Posterior Evaluations:

fvgp.GP.posterior_mean()

fvgp.GP.posterior_covariance()

fvgp.GP.posterior_mean_grad()

fvgp.GP.posterior_covariance_grad()

fvgp.GP.joint_gp_prior()

fvgp.GP.joint_gp_prior_grad()

fvgp.GP.gp_entropy()

fvgp.GP.gp_entropy_grad()

fvgp.GP.gp_kl_div()

fvgp.GP.gp_mutual_information()

fvgp.GP.gp_total_correlation()

fvgp.GP.gp_relative_information_entropy()

fvgp.GP.gp_relative_information_entropy_set()

fvgp.GP.posterior_probability()

Validation Methods:

fvgp.GP.crps()

fvgp.GP.rmse()

fvgp.GP.make_2d_x_pred()

fvgp.GP.make_1d_x_pred()

fvgp.GP.log_likelihood()

fvgp.GP.test_log_likelihood_gradient()

property fvgp_x_data#: Multi-task input data including the output-index column, shape (N, D+1).

property fvgp_y_data#: Observed values in the multi-task (output-index-augmented) space, shape (N,).

property fvgp_noise_variances#: Point-wise noise variances in the multi-task space, shape (N,), or None.

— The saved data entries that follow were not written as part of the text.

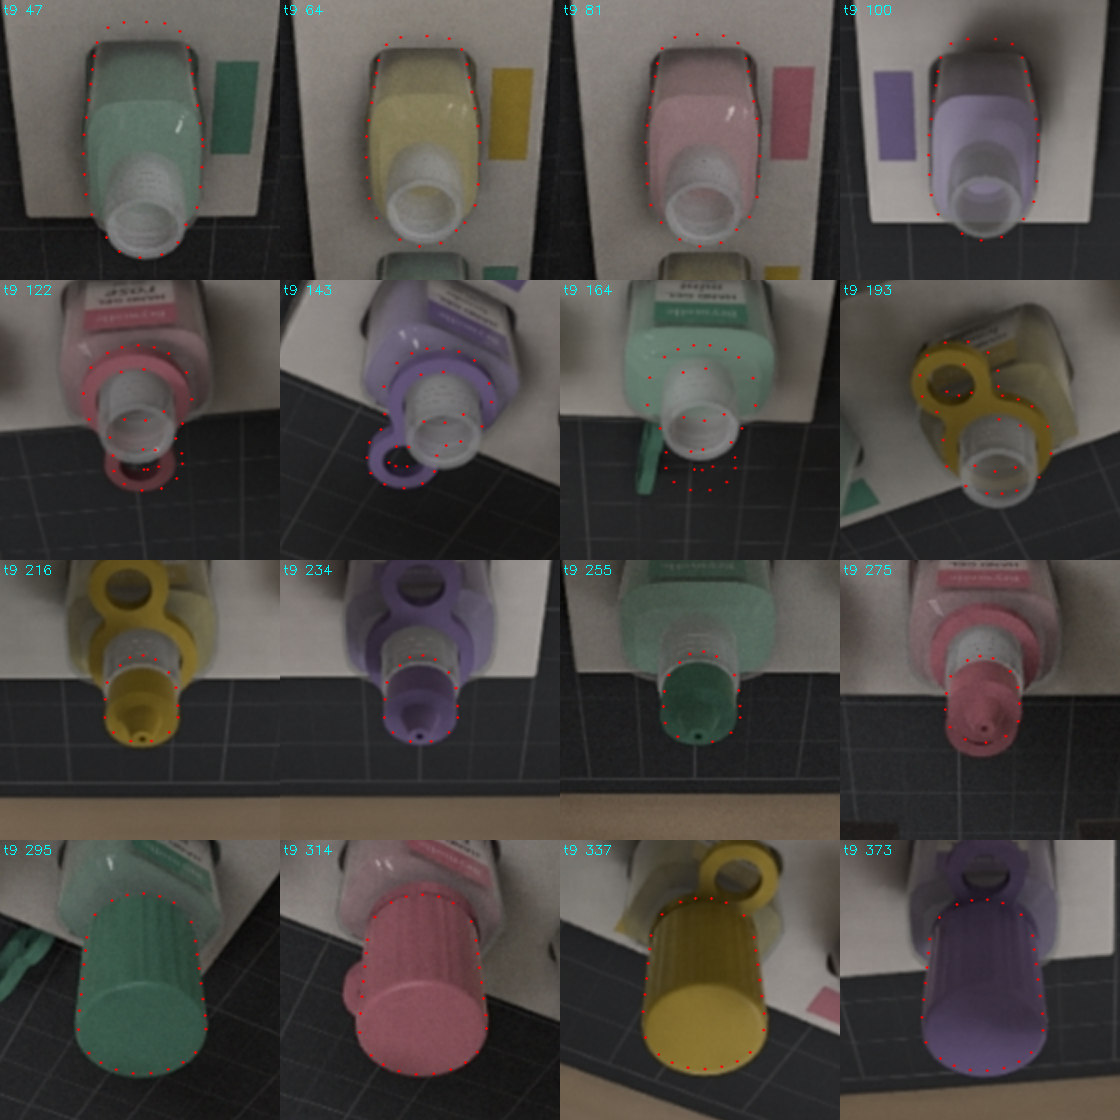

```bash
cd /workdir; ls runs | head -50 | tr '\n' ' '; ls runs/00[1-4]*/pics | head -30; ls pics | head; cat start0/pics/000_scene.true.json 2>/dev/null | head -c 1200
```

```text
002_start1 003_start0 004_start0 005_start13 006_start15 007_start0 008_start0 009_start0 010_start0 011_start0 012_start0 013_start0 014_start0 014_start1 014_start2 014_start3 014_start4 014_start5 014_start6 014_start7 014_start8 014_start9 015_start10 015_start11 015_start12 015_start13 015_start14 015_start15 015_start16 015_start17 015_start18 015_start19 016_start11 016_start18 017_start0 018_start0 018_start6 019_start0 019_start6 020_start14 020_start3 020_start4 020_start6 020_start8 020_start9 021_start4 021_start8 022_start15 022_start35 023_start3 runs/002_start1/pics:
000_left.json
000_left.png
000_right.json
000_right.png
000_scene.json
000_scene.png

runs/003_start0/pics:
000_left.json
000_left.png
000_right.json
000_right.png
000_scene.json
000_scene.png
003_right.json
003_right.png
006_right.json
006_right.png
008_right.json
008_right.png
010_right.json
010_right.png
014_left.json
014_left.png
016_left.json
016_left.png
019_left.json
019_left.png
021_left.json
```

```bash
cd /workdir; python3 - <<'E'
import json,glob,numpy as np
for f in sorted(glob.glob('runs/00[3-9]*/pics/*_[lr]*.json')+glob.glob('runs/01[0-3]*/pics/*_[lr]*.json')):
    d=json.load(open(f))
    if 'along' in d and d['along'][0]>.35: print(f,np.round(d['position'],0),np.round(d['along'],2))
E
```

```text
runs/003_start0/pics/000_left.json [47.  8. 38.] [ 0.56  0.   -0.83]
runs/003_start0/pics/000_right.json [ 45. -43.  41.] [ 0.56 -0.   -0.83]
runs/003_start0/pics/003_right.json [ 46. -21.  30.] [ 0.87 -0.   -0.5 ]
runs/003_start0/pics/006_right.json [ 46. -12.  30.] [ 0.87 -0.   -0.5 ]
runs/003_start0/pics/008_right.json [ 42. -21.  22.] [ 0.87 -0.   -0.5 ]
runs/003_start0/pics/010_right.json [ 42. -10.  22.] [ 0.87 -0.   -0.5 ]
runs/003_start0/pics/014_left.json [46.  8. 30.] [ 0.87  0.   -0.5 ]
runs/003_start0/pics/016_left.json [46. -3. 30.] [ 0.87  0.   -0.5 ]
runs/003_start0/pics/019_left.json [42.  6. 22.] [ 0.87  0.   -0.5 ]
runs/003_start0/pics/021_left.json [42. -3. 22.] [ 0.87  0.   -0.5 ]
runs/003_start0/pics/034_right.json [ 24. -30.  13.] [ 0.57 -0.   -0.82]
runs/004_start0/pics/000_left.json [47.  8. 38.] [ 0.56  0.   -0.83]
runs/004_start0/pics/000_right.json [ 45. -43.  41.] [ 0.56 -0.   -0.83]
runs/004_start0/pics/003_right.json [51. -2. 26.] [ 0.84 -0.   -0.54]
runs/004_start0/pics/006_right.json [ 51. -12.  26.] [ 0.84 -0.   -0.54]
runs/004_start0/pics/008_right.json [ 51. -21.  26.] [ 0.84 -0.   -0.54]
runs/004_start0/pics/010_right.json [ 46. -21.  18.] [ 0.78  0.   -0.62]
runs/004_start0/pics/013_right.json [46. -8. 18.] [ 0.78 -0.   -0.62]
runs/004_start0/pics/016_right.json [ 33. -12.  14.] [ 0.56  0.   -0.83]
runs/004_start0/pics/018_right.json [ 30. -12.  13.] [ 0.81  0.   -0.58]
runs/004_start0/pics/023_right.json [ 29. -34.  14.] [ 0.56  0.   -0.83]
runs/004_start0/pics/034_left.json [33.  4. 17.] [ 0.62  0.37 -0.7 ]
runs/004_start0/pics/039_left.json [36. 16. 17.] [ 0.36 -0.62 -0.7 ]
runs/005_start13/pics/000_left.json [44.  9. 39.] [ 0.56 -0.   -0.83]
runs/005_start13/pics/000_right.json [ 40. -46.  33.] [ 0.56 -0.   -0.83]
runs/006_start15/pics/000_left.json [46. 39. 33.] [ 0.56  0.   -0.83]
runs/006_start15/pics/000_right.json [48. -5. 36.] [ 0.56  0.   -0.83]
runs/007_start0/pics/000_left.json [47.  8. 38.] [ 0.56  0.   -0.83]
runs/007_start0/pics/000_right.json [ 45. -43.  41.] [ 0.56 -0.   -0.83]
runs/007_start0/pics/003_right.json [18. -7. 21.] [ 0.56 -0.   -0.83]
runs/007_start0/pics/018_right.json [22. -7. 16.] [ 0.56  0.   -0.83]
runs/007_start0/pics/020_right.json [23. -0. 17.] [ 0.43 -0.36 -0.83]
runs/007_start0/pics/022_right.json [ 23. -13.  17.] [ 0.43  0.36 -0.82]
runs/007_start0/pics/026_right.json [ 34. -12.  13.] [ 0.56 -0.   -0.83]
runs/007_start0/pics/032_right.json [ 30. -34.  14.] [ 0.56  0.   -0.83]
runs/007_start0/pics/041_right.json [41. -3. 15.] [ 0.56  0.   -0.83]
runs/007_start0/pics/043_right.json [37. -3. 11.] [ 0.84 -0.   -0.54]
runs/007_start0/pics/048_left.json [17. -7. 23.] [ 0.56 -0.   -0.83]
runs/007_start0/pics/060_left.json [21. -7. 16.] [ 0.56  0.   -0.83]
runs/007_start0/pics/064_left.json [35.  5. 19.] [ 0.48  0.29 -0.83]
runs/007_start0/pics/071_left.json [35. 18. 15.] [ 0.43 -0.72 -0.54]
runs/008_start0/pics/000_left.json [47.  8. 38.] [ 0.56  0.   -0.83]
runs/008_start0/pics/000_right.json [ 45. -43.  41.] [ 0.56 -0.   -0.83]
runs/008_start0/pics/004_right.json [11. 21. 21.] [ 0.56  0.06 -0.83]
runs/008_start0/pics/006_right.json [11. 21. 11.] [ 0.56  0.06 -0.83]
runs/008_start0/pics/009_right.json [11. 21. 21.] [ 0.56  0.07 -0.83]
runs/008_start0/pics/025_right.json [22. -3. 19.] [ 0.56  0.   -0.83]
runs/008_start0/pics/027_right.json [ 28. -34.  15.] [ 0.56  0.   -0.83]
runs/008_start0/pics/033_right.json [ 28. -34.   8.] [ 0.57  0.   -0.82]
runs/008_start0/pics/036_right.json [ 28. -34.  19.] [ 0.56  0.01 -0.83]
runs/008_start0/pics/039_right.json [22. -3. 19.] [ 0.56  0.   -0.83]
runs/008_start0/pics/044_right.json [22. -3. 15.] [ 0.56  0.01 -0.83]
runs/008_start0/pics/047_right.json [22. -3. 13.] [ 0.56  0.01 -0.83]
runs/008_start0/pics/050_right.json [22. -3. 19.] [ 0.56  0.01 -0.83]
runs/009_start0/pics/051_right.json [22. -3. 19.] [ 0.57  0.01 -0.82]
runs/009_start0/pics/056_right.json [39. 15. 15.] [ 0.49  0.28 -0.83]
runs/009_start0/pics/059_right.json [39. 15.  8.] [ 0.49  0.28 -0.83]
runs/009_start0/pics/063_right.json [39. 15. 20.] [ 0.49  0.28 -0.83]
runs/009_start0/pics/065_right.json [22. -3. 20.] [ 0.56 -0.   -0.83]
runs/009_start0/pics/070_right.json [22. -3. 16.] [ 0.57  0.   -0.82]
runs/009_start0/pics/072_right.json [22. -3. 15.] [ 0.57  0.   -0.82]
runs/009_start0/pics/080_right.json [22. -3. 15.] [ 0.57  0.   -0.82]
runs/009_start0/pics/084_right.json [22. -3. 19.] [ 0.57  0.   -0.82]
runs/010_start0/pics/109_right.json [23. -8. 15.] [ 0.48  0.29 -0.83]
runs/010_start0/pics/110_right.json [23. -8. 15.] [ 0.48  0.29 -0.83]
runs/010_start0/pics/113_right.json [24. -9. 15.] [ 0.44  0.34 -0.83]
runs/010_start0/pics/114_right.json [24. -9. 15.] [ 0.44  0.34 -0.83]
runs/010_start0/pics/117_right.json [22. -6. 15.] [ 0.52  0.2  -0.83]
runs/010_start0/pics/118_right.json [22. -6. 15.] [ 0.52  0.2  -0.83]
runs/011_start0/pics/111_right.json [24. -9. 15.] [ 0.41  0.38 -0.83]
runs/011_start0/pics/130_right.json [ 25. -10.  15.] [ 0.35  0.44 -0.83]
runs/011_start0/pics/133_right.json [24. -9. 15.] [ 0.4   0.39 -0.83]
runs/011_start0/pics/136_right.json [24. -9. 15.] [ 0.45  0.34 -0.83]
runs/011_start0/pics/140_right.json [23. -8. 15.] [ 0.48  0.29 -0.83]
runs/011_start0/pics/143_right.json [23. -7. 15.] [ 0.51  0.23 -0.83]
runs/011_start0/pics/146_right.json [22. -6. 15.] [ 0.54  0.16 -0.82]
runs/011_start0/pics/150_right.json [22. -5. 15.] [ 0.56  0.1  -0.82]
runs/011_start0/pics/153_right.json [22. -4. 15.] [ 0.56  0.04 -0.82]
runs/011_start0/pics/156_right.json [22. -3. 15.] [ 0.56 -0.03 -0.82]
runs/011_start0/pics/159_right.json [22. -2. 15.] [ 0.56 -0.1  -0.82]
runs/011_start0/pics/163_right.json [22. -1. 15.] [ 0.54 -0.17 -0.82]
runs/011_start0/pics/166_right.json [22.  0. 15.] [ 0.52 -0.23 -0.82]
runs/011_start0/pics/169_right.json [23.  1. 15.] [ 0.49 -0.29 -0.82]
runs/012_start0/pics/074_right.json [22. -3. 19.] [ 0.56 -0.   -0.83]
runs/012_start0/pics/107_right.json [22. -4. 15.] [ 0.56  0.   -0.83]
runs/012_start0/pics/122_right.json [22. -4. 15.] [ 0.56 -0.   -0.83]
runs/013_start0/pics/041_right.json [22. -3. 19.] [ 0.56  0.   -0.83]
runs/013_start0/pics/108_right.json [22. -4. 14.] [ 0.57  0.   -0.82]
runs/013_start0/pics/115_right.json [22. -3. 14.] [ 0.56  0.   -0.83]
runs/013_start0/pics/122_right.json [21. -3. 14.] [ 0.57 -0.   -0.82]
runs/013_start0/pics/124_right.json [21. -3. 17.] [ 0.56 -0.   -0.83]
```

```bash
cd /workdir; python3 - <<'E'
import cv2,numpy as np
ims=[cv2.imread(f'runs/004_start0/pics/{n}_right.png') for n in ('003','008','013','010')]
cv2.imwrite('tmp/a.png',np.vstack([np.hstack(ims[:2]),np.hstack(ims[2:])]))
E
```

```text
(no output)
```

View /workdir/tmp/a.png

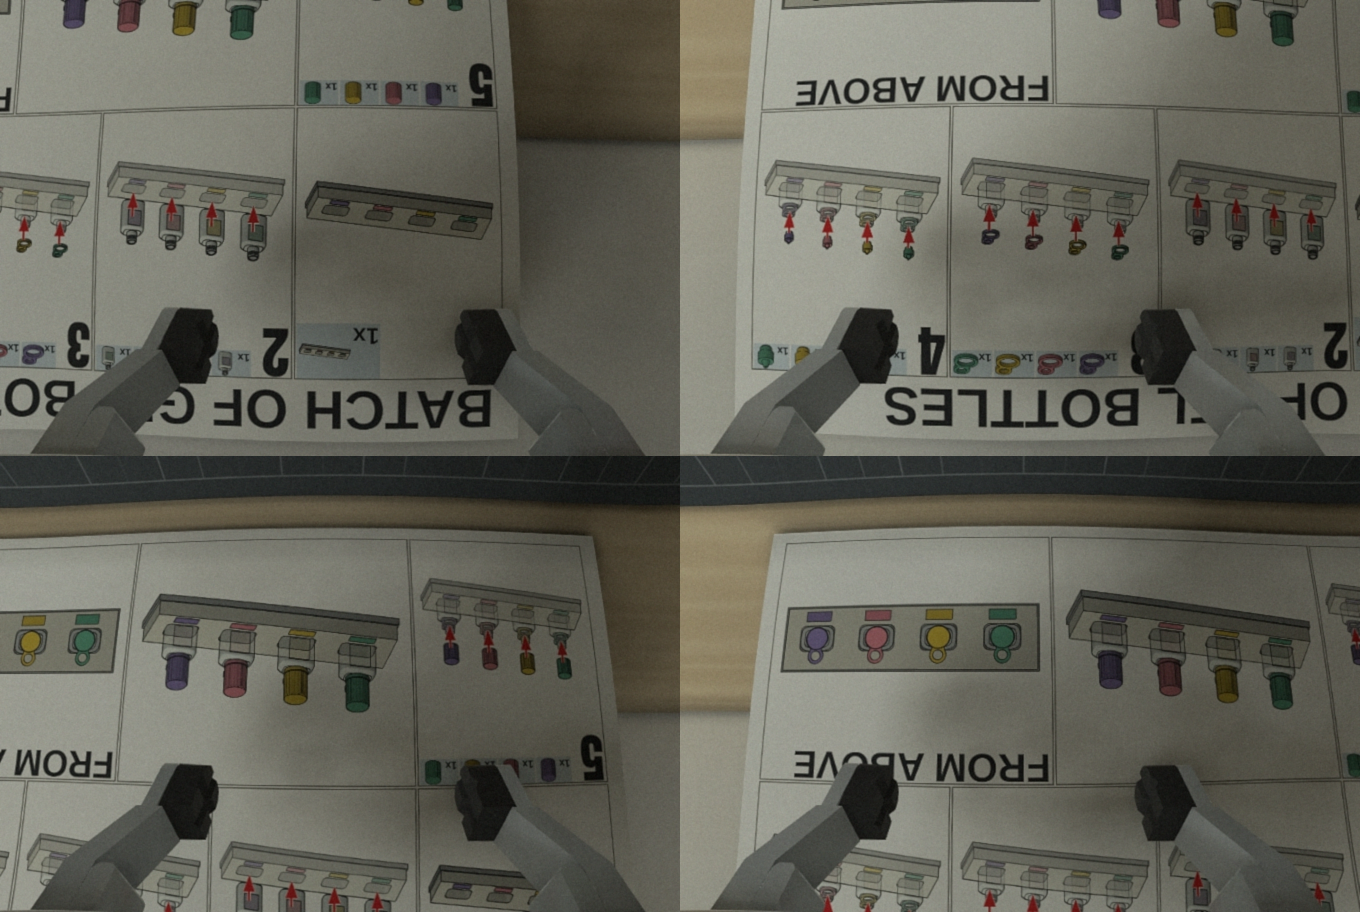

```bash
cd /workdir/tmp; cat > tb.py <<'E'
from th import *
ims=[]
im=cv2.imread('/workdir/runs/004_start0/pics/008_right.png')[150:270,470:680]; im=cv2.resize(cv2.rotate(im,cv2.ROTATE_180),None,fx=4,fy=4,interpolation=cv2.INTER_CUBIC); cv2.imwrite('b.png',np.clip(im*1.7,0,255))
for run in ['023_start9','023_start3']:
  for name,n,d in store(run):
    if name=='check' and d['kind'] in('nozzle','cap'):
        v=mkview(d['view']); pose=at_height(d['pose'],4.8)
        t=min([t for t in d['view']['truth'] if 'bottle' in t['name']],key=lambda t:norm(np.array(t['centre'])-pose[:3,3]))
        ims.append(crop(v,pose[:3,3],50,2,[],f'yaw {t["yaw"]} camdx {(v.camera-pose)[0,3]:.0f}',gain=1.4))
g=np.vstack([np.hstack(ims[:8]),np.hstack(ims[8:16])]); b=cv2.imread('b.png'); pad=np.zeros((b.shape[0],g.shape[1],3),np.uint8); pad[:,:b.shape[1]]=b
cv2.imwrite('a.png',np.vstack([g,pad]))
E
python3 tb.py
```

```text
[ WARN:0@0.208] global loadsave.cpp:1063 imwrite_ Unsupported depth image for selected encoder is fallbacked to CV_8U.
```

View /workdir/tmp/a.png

update_gp_data(x_new, y_new, noise_variances_new=None, append=True, rank_n_update=None)[source]#

This function updates the data in the gp object instance. The data will only be overwritten if append=False, otherwise the data will be appended. This is a change from earlier versions. Now, the default is not to overwrite the existing data.

Parameters:

x_new (np.ndarray or list) – The input point positions. Shape (V x Di), where Di is the fvgp.fvGP.input_set_dim. For multi-task GPs, the index set dimension = input space dimension + 1. If dealing with non-Euclidean inputs x_new should be a list, not a numpy array.
y_new (np.ndarray) – The values of the data points. Shape (V,No). It is possible that not every entry in x_new has all corresponding tasks available. In that case y_new may contain np.nan entries.
noise_variances_new (np.ndarray, optional) – A numpy array or list defining the uncertainties/noise in the y_data in form of a point-wise variance. Shape (V, No). If y_data has np.nan entries, the corresponding noise_variances have to be np.nan. Note: if no noise_variances are provided here, the noise_function callable will be used; if the callable is not provided, the noise variances will be set to abs(np.mean(y_data)) / 100.0. If noise covariances are required (correlated noise), make use of the noise_function. Only provide a noise function OR noise_variances, not both.
append (bool, optional) – Indication whether to append to or overwrite the existing dataset. Default = True. In the default case, data will be appended.
rank_n_update (bool, optional) – Indicates whether the GP marginal likelihood should be rank-n updated or recomputed. The default is rank_n_update=append, meaning if data is only appended, the rank_n_update will be performed.